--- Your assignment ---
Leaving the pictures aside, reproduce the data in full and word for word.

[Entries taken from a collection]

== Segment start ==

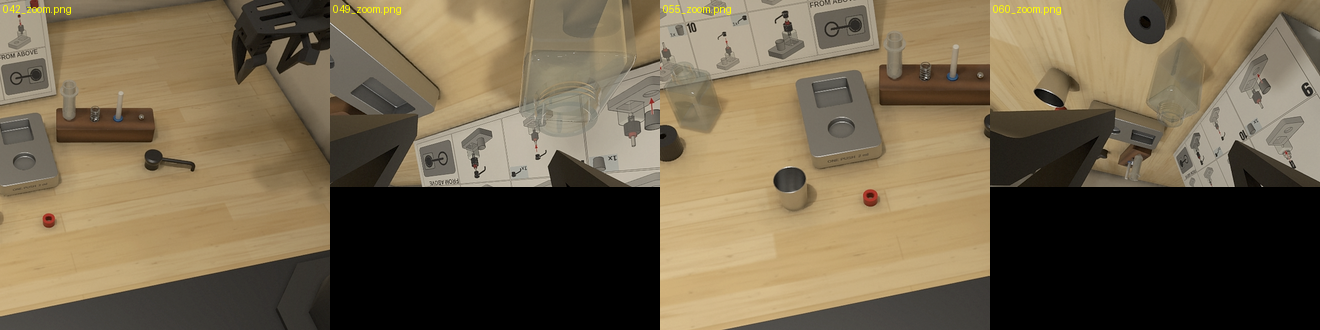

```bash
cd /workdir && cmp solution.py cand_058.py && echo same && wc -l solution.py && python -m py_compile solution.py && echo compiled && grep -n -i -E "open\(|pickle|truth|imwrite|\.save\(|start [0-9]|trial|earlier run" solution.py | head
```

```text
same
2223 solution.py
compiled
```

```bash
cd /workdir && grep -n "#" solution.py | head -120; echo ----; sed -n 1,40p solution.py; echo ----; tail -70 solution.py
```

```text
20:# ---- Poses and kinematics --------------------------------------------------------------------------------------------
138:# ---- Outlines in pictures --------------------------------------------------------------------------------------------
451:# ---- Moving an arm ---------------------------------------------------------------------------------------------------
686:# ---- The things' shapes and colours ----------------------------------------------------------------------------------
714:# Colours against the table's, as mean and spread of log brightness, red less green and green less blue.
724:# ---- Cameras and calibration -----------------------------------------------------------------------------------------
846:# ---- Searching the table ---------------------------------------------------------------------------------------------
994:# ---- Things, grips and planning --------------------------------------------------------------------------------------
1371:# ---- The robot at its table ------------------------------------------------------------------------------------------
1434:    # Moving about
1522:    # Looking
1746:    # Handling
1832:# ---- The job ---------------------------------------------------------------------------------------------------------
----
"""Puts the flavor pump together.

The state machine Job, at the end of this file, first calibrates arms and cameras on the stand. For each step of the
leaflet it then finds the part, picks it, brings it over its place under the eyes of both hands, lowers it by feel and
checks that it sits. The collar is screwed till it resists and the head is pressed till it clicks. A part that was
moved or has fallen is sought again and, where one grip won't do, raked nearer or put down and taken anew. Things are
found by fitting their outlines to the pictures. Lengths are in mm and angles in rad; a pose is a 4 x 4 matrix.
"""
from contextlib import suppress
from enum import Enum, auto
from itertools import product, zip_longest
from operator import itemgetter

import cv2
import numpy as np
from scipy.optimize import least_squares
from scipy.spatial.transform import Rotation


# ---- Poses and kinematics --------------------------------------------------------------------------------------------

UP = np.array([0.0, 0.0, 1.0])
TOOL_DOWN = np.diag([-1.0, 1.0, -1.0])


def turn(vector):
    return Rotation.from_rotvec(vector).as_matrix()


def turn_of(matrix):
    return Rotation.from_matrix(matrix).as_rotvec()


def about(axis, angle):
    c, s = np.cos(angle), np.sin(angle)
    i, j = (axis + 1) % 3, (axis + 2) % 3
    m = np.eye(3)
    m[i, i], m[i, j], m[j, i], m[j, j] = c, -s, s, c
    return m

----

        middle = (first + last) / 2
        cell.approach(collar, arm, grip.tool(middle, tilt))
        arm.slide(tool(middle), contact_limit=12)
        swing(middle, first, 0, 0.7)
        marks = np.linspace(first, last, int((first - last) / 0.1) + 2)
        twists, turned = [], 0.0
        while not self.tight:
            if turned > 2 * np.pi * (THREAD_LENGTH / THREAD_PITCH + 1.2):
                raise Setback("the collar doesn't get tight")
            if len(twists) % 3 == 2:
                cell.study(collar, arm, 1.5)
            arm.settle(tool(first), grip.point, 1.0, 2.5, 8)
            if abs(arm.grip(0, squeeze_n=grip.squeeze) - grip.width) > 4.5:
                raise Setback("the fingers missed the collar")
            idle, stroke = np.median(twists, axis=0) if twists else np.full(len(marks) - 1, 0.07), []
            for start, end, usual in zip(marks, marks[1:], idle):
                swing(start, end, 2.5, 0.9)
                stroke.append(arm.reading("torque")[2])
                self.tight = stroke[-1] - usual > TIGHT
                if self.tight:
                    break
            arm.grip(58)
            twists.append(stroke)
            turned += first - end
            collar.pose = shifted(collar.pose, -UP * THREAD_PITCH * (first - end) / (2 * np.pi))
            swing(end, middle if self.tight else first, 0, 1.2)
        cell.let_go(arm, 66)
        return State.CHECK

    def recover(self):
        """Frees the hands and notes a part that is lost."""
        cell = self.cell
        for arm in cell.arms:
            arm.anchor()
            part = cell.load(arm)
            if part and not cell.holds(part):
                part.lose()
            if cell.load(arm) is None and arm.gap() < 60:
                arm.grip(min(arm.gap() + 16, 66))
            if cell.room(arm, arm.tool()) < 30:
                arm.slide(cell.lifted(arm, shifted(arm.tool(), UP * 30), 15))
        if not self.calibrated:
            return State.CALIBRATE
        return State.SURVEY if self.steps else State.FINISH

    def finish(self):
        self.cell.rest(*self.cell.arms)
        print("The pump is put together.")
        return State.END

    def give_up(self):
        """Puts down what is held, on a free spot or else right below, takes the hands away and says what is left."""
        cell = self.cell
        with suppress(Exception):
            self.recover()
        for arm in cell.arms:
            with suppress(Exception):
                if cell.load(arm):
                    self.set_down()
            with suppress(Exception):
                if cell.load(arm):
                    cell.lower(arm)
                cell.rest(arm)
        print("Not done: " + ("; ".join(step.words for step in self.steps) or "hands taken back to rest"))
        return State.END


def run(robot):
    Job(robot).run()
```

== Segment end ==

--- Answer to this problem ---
```bash
cd /workdir && cmp solution.py cand_058.py && echo same && wc -l solution.py && python -m py_compile solution.py && echo compiled && grep -n -i -E "open\(|pickle|truth|imwrite|\.save\(|start [0-9]|trial|earlier run" solution.py | head
```

```text
same
2223 solution.py
compiled
```

```bash
cd /workdir && grep -n "#" solution.py | head -120; echo ----; sed -n 1,40p solution.py; echo ----; tail -70 solution.py
```

```text
20:# ---- Poses and kinematics --------------------------------------------------------------------------------------------
138:# ---- Outlines in pictures --------------------------------------------------------------------------------------------
451:# ---- Moving an arm ---------------------------------------------------------------------------------------------------
686:# ---- The things' shapes and colours ----------------------------------------------------------------------------------
714:# Colours against the table's, as mean and spread of log brightness, red less green and green less blue.
724:# ---- Cameras and calibration -----------------------------------------------------------------------------------------
846:# ---- Searching the table ---------------------------------------------------------------------------------------------
994:# ---- Things, grips and planning --------------------------------------------------------------------------------------
1371:# ---- The robot at its table ------------------------------------------------------------------------------------------
1434:    # Moving about
1522:    # Looking
1746:    # Handling
1832:# ---- The job ---------------------------------------------------------------------------------------------------------
----
"""Puts the flavor pump together.

The state machine Job, at the end of this file, first calibrates arms and cameras on the stand. For each step of the
leaflet it then finds the part, picks it, brings it over its place under the eyes of both hands, lowers it by feel and
checks that it sits. The collar is screwed till it resists and the head is pressed till it clicks. A part that was
moved or has fallen is sought again and, where one grip won't do, raked nearer or put down and taken anew. Things are
found by fitting their outlines to the pictures. Lengths are in mm and angles in rad; a pose is a 4 x 4 matrix.
"""
from contextlib import suppress
from enum import Enum, auto
from itertools import product, zip_longest
from operator import itemgetter

import cv2
import numpy as np
from scipy.optimize import least_squares
from scipy.spatial.transform import Rotation


# ---- Poses and kinematics --------------------------------------------------------------------------------------------

UP = np.array([0.0, 0.0, 1.0])
TOOL_DOWN = np.diag([-1.0, 1.0, -1.0])


def turn(vector):
    return Rotation.from_rotvec(vector).as_matrix()


def turn_of(matrix):
    return Rotation.from_matrix(matrix).as_rotvec()


def about(axis, angle):
    c, s = np.cos(angle), np.sin(angle)
    i, j = (axis + 1) % 3, (axis + 2) % 3
    m = np.eye(3)
    m[i, i], m[i, j], m[j, i], m[j, j] = c, -s, s, c
    return m

----

        middle = (first + last) / 2
        cell.approach(collar, arm, grip.tool(middle, tilt))
        arm.slide(tool(middle), contact_limit=12)
        swing(middle, first, 0, 0.7)
        marks = np.linspace(first, last, int((first - last) / 0.1) + 2)
        twists, turned = [], 0.0
        while not self.tight:
            if turned > 2 * np.pi * (THREAD_LENGTH / THREAD_PITCH + 1.2):
                raise Setback("the collar doesn't get tight")
            if len(twists) % 3 == 2:
                cell.study(collar, arm, 1.5)
            arm.settle(tool(first), grip.point, 1.0, 2.5, 8)
            if abs(arm.grip(0, squeeze_n=grip.squeeze) - grip.width) > 4.5:
                raise Setback("the fingers missed the collar")
            idle, stroke = np.median(twists, axis=0) if twists else np.full(len(marks) - 1, 0.07), []
            for start, end, usual in zip(marks, marks[1:], idle):
                swing(start, end, 2.5, 0.9)
                stroke.append(arm.reading("torque")[2])
                self.tight = stroke[-1] - usual > TIGHT
                if self.tight:
                    break
            arm.grip(58)
            twists.append(stroke)
            turned += first - end
            collar.pose = shifted(collar.pose, -UP * THREAD_PITCH * (first - end) / (2 * np.pi))
            swing(end, middle if self.tight else first, 0, 1.2)
        cell.let_go(arm, 66)
        return State.CHECK

    def recover(self):
        """Frees the hands and notes a part that is lost."""
        cell = self.cell
        for arm in cell.arms:
            arm.anchor()
            part = cell.load(arm)
            if part and not cell.holds(part):
                part.lose()
            if cell.load(arm) is None and arm.gap() < 60:
                arm.grip(min(arm.gap() + 16, 66))
            if cell.room(arm, arm.tool()) < 30:
                arm.slide(cell.lifted(arm, shifted(arm.tool(), UP * 30), 15))
        if not self.calibrated:
            return State.CALIBRATE
        return State.SURVEY if self.steps else State.FINISH

    def finish(self):
        self.cell.rest(*self.cell.arms)
        print("The pump is put together.")
        return State.END

    def give_up(self):
        """Puts down what is held, on a free spot or else right below, takes the hands away and says what is left."""
        cell = self.cell
        with suppress(Exception):
            self.recover()
        for arm in cell.arms:
            with suppress(Exception):
                if cell.load(arm):
                    self.set_down()
            with suppress(Exception):
                if cell.load(arm):
                    cell.lower(arm)
                cell.rest(arm)
        print("Not done: " + ("; ".join(step.words for step in self.steps) or "hands taken back to rest"))
        return State.END


def run(robot):
    Job(robot).run()
```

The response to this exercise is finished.